(525f) Calculating Entropy Production with Nonequilibrium Molecular Dynamics

A system with net flows of mass or energy is not in equilibrium, a common feature of industrial and biological systems. These flows can come from many sources: heat baths at different temperatures, moving boundaries, imposed external torques or forces, inflows or outflows of mass, hydrodynamic flows, electric or magnetic coupling---the list is endless. To study nonequilibrium systems with molecular simulations requires the development of methods to model the particular mechanism behind the nonequilibrium behavior.
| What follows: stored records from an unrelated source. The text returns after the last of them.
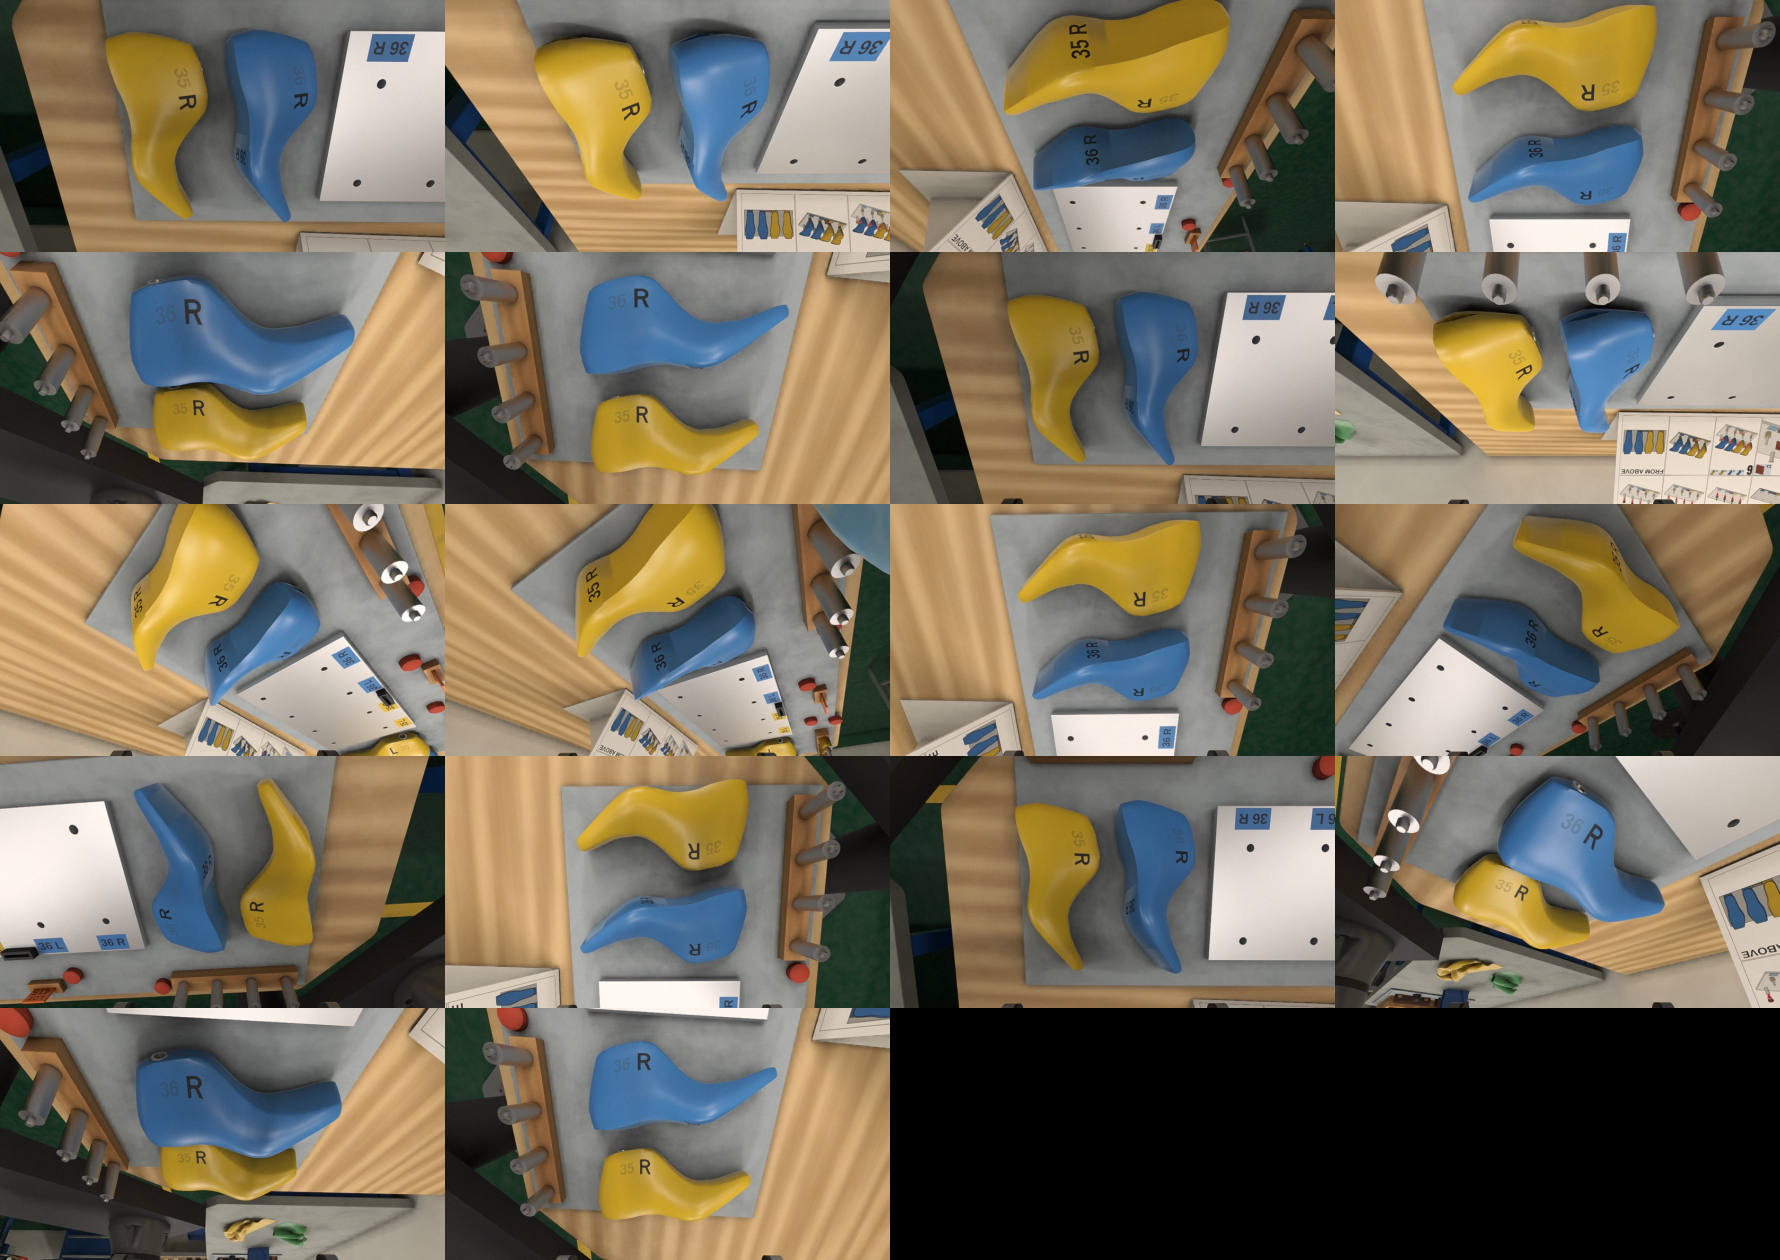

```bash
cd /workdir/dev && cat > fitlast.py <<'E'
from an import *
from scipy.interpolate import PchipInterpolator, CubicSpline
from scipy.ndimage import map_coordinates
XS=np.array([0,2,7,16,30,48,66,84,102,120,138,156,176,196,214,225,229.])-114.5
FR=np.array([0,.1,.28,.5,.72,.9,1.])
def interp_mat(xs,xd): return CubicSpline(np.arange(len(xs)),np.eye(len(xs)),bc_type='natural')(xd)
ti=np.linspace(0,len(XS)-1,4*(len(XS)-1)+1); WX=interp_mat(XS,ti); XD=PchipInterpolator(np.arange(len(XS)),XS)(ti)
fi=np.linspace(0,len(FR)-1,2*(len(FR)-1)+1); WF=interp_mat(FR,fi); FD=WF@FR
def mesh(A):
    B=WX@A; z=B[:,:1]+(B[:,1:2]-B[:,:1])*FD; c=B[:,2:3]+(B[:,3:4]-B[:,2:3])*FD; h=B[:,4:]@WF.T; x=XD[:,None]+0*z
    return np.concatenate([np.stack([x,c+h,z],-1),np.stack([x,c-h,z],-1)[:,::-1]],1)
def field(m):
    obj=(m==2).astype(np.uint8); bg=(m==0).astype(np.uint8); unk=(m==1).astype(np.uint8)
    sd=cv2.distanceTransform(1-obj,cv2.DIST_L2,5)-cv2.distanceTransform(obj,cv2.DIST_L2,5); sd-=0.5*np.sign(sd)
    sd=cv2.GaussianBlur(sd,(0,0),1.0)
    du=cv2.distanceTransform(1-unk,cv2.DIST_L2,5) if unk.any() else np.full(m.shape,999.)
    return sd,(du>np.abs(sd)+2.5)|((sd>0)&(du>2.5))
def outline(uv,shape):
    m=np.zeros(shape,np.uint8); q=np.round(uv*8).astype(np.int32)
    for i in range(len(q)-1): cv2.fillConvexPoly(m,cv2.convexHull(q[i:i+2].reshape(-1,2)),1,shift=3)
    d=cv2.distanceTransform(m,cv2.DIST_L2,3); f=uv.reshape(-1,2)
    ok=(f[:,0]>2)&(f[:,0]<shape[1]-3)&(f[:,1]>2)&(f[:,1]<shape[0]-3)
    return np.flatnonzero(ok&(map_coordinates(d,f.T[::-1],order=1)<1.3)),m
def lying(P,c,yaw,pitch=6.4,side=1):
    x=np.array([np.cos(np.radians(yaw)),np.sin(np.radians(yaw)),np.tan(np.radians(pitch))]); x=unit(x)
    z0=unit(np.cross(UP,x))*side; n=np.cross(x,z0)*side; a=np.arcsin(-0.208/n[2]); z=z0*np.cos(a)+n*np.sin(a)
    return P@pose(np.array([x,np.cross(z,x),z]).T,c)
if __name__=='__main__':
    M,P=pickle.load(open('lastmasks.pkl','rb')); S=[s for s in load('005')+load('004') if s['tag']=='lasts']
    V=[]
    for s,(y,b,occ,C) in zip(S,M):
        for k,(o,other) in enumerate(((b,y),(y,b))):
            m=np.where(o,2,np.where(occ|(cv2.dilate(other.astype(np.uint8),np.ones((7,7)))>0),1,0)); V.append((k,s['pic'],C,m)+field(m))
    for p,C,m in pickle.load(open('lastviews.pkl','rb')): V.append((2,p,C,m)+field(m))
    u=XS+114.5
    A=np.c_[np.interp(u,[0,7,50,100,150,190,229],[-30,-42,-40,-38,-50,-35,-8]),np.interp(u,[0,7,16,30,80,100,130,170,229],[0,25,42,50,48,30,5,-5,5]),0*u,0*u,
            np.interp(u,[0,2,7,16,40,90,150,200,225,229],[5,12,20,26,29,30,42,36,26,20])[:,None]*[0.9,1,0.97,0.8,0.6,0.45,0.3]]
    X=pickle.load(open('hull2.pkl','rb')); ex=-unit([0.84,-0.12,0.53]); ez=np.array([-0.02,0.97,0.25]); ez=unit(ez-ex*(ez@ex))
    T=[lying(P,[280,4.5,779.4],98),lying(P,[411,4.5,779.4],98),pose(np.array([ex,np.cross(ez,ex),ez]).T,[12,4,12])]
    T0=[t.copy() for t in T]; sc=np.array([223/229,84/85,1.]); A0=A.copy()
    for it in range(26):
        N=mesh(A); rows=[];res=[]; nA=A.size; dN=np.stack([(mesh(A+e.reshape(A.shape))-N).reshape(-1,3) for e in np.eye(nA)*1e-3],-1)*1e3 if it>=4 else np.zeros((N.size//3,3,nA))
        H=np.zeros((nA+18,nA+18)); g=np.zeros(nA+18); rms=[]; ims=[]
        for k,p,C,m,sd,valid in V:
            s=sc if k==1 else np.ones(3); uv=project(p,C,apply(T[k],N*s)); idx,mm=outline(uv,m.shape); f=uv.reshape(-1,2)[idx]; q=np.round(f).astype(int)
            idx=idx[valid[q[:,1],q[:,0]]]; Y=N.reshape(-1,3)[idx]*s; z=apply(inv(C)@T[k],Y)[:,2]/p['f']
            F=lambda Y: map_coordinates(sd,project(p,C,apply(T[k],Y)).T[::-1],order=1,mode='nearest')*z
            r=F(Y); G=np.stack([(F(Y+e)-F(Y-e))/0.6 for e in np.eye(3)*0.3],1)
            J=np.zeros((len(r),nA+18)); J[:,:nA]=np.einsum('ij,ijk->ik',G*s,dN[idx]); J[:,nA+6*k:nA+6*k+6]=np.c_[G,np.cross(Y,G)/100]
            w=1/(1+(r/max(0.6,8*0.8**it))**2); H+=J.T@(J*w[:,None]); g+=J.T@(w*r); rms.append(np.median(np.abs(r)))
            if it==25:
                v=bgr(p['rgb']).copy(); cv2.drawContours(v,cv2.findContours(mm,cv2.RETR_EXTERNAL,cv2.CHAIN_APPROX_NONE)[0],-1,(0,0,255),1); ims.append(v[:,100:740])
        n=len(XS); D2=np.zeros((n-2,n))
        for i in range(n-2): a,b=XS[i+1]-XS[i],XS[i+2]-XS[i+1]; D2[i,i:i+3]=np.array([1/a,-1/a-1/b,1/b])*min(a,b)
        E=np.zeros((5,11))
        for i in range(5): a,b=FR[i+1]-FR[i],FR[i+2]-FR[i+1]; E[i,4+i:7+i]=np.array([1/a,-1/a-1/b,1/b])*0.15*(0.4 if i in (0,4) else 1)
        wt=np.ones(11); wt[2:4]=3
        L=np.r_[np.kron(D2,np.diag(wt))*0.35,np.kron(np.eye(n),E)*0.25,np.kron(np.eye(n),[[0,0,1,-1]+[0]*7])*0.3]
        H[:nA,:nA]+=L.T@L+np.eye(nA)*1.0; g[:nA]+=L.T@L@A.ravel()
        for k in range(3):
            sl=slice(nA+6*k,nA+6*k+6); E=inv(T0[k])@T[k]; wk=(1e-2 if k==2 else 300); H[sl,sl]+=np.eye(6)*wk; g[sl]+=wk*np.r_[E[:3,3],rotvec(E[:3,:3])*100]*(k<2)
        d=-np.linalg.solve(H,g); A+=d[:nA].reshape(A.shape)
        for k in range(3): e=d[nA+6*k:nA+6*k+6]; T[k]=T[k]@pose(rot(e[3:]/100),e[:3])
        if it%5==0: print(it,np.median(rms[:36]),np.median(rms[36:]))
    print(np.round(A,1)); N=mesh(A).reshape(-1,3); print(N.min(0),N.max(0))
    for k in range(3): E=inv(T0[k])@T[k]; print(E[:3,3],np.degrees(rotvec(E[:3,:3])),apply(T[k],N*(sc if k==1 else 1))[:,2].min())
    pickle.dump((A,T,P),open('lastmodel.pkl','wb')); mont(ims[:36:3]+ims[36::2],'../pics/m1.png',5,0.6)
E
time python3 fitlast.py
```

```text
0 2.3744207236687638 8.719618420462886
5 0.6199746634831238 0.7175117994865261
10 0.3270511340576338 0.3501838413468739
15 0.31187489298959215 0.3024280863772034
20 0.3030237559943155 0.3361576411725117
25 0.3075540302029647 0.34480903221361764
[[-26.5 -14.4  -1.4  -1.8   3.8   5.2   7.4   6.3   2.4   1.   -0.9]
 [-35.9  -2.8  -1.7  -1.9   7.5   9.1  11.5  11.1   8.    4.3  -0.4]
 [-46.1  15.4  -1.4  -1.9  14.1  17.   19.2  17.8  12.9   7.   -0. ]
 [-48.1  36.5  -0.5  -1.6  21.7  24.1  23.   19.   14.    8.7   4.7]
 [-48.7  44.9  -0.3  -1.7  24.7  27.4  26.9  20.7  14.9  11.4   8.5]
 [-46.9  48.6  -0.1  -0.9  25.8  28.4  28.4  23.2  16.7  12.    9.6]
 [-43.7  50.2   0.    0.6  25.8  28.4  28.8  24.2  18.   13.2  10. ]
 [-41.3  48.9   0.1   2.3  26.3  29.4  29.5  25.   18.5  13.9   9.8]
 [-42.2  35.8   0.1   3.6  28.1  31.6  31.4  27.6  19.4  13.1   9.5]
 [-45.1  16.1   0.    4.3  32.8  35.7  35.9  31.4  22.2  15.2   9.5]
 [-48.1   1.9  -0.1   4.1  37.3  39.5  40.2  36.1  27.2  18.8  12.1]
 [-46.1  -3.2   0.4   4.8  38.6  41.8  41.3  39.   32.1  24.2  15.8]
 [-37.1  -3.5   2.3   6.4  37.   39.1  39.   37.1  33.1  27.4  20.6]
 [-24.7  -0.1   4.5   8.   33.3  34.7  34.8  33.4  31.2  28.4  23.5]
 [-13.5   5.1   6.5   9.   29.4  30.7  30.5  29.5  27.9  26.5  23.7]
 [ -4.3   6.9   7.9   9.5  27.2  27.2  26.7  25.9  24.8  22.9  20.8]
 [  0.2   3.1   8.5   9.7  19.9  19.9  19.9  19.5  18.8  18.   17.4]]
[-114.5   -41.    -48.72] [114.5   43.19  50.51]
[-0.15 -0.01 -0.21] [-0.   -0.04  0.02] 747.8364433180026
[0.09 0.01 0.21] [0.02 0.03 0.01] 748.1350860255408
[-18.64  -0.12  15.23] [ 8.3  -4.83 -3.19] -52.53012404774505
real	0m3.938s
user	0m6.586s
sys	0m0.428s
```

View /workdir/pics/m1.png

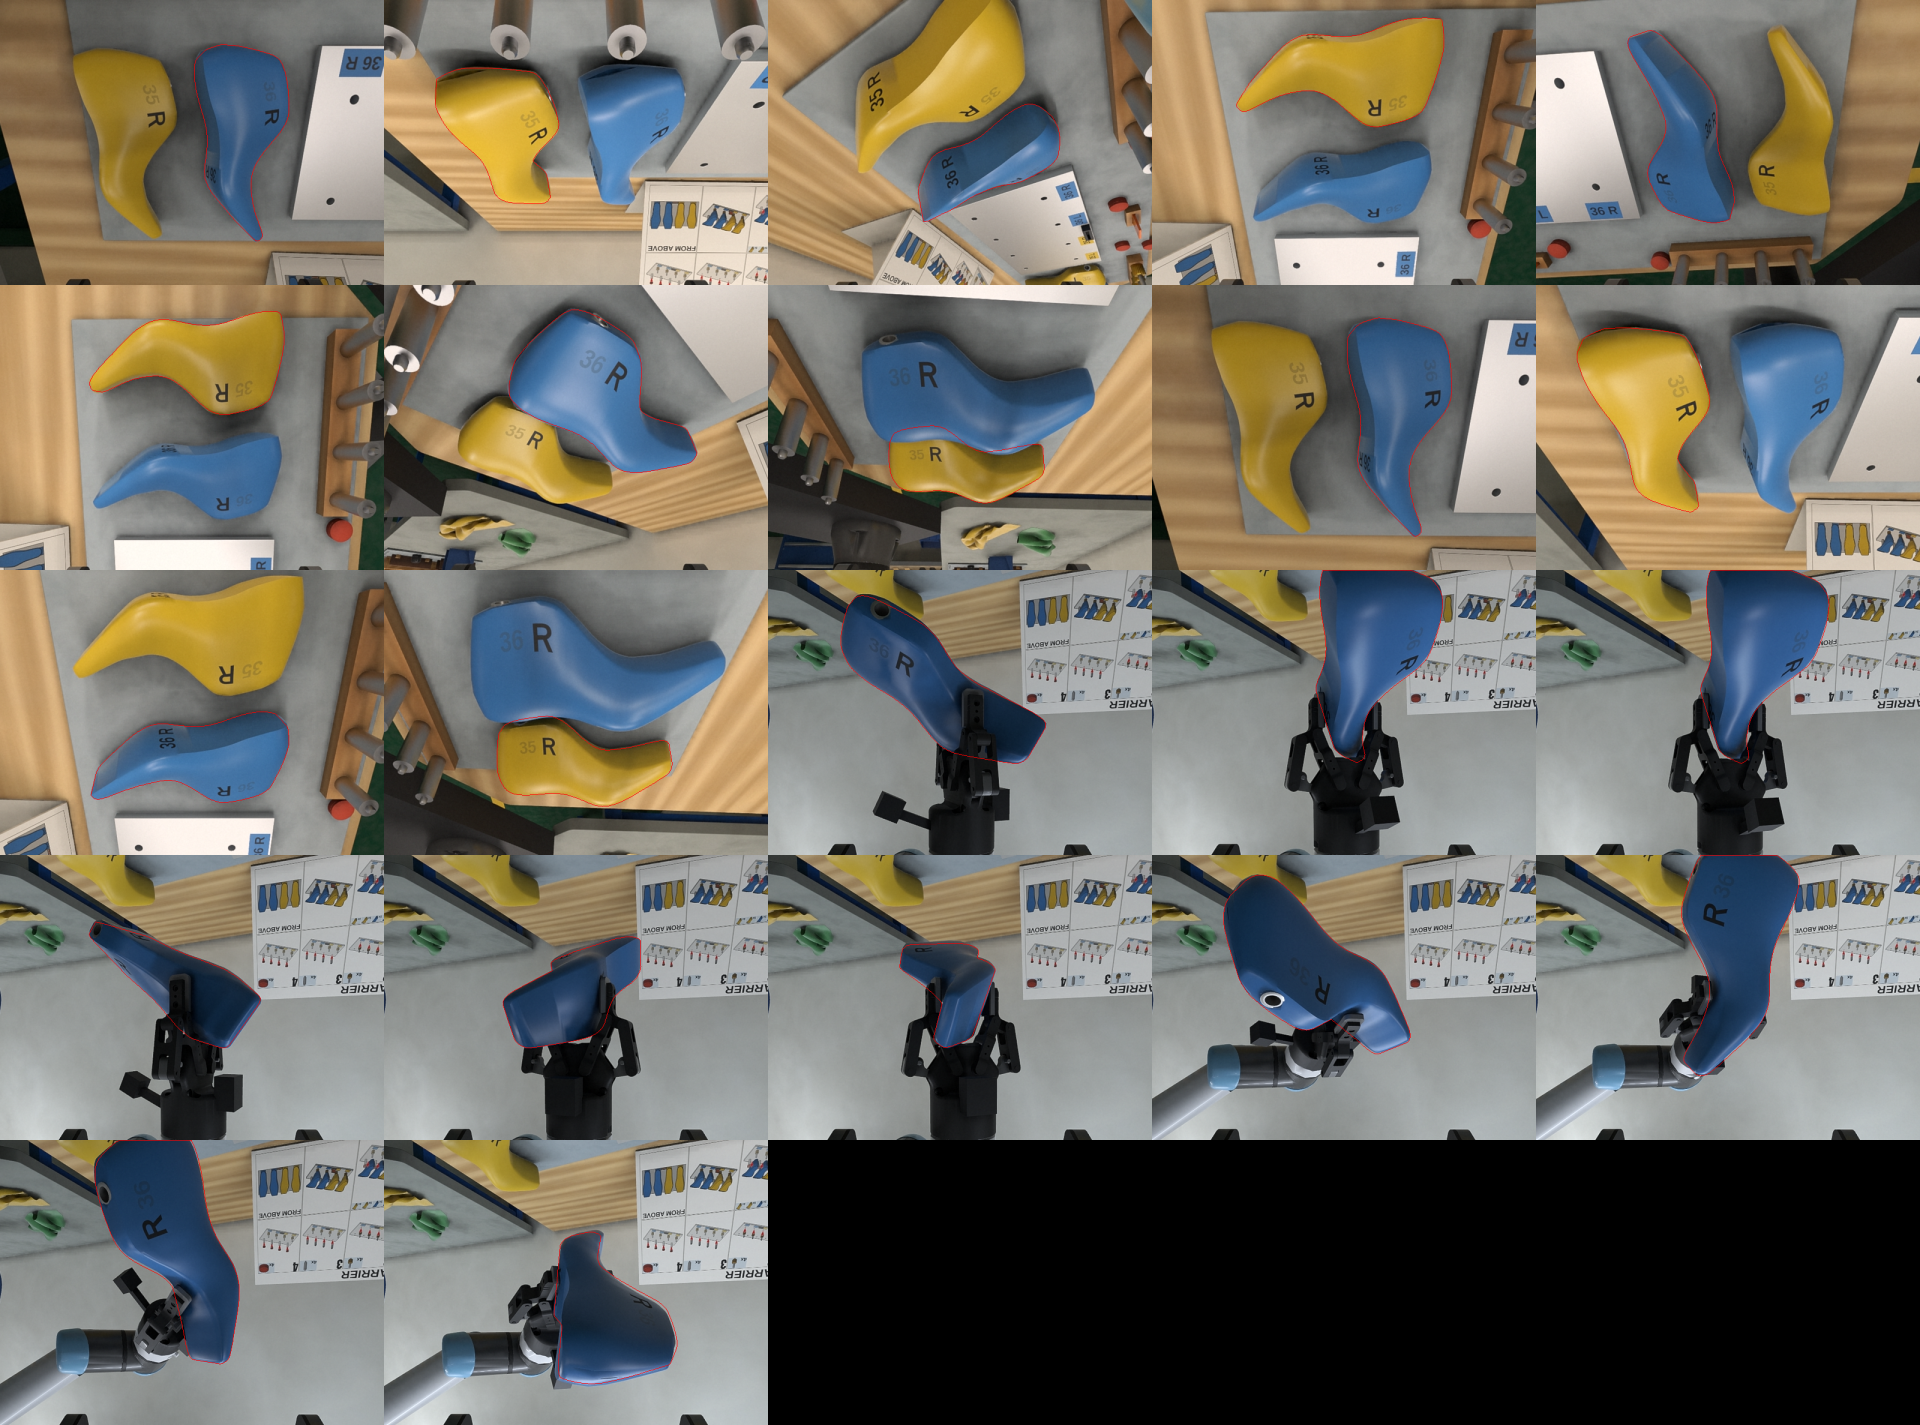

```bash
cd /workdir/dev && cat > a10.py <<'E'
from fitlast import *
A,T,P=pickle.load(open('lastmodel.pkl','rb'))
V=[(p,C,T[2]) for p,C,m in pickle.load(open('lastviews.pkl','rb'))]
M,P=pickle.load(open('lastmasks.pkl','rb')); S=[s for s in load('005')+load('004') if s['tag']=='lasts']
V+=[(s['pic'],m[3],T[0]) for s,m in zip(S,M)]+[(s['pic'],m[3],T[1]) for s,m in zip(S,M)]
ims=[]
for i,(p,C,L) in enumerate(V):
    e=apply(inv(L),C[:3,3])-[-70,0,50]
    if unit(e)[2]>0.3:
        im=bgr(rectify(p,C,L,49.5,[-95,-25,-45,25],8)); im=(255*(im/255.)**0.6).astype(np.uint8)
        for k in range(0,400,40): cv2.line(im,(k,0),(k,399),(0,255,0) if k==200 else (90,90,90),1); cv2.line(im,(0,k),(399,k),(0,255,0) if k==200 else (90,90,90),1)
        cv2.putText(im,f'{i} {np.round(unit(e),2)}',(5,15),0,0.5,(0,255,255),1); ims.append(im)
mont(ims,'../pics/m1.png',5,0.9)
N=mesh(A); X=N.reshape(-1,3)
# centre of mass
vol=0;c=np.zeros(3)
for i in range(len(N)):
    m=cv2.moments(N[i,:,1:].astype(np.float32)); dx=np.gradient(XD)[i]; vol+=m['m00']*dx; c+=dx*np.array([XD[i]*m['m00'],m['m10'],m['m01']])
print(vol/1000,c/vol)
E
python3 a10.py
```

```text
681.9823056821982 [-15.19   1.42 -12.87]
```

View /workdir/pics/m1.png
In this talk I will present a method for treating chemical nonequilibrium in molecular dynamics simulations. By introducing grand canonical Monte Carlo chemostats for reactants and products, the concentrations of species undergoing reactions can be held away from their thermodynamic equilibrium. I will also present a method for calculating the entropy produced in this nonequilibrium chemical state. Entropy production is a necessary component in thermodynamic uncertainty relationships, which bound the precision of a system based on the entropy produced. In this way I can compare how close a nonequilibrium system is to thermodynamic bounds.

I will demonstrate these methods by simulating a model synthetic molecular motor. By holding the system at a high concentration of fuel and low concentration of waste, away from equilibrium concentrations, the motor has a continuous supply of free energy. In the presence of this free energy supply the motor produces mechanical work. By calculating the precision of this work and the entropy produced in the system, I find that the motor model operates far from thermodynamic limits. These results suggest that the performance of synthetic motors can be greatly improved and demonstrate the power of the nonequilibrium simulation method and entropy production calculation.